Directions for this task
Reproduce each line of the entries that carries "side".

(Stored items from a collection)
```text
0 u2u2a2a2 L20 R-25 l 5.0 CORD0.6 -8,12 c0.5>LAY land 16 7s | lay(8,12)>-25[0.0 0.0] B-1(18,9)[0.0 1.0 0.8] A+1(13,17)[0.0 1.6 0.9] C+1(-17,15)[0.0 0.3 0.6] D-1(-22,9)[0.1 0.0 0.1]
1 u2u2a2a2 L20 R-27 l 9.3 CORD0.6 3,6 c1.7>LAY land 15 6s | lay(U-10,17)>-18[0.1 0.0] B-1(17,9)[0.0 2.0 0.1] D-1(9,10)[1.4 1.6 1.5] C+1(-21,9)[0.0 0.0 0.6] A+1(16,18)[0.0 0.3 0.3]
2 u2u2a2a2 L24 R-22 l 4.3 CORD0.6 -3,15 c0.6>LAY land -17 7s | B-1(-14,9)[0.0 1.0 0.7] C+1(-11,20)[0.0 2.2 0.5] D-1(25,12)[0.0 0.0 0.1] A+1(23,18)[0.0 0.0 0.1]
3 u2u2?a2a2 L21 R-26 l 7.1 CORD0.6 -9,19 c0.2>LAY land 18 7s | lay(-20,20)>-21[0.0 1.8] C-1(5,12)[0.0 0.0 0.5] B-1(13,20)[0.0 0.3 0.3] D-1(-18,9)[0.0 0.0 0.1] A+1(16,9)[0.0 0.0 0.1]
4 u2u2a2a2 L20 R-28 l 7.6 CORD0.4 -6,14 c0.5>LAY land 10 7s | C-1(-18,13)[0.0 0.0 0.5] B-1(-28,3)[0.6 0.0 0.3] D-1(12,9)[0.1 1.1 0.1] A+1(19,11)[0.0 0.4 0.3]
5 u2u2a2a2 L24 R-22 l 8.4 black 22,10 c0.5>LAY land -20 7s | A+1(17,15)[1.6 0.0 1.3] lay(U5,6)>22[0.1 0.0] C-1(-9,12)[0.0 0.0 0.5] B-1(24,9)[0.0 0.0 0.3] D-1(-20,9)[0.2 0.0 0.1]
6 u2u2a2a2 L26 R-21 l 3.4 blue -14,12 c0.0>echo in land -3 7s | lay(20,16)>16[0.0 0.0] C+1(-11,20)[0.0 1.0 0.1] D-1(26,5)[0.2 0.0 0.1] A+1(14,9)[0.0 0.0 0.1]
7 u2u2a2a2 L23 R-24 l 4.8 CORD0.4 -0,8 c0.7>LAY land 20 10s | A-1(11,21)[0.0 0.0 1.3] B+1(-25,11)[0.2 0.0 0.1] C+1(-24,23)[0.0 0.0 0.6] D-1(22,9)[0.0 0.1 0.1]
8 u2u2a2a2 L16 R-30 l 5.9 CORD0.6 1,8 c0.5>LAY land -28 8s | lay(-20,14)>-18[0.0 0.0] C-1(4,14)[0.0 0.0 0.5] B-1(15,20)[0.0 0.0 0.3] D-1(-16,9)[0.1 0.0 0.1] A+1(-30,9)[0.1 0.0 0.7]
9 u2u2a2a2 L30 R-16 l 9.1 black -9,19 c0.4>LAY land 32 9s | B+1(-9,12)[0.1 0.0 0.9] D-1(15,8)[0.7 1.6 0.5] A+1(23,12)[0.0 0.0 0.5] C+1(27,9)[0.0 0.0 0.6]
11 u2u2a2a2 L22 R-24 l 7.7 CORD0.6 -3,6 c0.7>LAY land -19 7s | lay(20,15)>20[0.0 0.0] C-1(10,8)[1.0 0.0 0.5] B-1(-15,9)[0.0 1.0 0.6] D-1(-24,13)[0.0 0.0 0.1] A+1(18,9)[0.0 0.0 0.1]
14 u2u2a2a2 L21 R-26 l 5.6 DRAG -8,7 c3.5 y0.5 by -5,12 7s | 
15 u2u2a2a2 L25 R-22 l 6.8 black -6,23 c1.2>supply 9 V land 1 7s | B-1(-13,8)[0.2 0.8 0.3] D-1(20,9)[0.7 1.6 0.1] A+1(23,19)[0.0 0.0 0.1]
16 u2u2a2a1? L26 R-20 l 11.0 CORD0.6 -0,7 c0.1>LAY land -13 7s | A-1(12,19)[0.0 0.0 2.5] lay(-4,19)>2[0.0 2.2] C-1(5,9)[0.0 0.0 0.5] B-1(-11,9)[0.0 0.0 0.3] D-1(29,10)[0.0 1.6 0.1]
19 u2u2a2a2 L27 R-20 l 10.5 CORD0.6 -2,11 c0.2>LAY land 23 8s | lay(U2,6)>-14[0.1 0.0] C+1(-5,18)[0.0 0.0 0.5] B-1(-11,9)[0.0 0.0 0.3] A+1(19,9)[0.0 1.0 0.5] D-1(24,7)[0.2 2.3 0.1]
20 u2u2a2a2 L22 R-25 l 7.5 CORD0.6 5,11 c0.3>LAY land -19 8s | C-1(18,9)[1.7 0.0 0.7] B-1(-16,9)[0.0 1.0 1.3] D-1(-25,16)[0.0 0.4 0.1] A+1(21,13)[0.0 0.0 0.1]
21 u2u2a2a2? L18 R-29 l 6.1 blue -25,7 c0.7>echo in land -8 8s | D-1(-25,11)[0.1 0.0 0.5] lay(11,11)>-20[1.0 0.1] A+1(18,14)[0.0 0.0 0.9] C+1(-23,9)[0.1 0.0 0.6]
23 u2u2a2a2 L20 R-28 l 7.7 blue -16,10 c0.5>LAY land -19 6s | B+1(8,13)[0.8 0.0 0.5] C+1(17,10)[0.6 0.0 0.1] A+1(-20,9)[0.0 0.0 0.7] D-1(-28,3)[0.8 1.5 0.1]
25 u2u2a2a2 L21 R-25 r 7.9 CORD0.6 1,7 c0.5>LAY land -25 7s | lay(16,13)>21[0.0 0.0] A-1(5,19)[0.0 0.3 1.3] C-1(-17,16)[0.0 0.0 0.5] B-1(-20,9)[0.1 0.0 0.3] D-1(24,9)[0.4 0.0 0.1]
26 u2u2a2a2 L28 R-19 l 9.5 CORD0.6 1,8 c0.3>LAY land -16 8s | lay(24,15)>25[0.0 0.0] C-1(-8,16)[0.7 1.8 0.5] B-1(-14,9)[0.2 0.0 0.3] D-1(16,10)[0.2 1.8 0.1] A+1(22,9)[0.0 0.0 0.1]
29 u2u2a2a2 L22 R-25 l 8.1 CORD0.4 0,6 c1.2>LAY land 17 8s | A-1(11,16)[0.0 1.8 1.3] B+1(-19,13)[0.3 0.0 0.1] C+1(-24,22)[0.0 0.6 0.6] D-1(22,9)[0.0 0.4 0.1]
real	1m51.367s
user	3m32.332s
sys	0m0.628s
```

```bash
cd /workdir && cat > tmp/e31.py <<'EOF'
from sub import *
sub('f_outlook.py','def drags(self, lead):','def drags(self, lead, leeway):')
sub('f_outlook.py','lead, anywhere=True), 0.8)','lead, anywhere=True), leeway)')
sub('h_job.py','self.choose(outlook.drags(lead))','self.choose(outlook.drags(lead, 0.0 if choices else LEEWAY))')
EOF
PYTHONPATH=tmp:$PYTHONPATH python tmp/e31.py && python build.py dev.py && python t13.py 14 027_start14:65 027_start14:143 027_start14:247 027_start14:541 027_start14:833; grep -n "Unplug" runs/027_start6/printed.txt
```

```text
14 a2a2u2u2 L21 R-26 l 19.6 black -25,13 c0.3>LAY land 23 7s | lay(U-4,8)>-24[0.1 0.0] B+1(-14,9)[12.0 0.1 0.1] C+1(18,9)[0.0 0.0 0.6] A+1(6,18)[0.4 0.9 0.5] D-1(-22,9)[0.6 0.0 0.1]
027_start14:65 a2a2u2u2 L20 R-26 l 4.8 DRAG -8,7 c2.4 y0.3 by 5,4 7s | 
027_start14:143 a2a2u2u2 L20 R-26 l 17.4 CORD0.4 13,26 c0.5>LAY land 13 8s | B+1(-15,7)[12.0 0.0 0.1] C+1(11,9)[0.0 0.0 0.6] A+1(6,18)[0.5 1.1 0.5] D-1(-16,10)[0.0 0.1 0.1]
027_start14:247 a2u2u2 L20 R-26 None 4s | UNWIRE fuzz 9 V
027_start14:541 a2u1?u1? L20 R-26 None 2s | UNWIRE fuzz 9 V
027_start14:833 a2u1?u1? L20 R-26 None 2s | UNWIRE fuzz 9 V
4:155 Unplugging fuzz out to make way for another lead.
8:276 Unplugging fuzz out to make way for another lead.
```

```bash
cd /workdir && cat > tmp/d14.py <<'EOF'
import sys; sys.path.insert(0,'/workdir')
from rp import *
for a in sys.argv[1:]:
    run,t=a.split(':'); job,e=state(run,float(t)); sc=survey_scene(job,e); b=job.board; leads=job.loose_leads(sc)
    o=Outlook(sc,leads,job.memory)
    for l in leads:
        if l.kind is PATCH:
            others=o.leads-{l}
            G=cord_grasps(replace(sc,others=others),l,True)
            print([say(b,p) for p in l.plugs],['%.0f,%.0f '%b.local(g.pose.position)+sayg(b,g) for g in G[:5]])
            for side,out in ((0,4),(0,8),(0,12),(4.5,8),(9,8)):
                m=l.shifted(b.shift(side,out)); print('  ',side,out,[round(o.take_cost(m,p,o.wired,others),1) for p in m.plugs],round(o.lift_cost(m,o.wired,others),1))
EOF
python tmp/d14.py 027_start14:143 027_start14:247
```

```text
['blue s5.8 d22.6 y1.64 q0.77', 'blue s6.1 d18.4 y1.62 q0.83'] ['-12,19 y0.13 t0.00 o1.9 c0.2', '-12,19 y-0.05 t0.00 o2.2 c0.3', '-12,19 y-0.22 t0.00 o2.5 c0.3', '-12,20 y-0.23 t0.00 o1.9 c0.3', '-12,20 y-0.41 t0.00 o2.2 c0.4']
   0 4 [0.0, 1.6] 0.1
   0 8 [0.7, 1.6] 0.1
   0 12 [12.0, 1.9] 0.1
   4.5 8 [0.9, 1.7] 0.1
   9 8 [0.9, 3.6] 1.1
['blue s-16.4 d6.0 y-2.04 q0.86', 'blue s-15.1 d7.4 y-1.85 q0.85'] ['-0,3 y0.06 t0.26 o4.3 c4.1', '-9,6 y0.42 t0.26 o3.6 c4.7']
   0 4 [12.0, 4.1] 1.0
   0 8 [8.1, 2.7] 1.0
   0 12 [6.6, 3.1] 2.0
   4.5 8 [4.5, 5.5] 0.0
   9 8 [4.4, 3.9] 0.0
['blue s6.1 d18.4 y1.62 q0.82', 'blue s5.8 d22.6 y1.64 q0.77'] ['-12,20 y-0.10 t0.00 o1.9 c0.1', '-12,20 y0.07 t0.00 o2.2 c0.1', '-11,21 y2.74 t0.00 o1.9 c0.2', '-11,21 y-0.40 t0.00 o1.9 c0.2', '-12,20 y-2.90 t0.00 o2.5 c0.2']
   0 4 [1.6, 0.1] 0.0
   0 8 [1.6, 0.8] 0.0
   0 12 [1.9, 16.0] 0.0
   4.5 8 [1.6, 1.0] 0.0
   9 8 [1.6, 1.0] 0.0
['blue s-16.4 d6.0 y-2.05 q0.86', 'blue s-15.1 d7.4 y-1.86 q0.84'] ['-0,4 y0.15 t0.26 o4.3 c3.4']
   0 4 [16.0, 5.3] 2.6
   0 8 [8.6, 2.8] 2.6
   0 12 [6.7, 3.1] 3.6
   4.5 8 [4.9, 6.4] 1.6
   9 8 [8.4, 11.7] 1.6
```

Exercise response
            for side,out in ((0,4),(0,8),(0,12),(4.5,8),(9,8)):
                m=l.shifted(b.shift(side,out)); print('  ',side,out,[round(o.take_cost(m,p,o.wired,others),1) for p in m.plugs],round(o.lift_cost(m,o.wired,others),1))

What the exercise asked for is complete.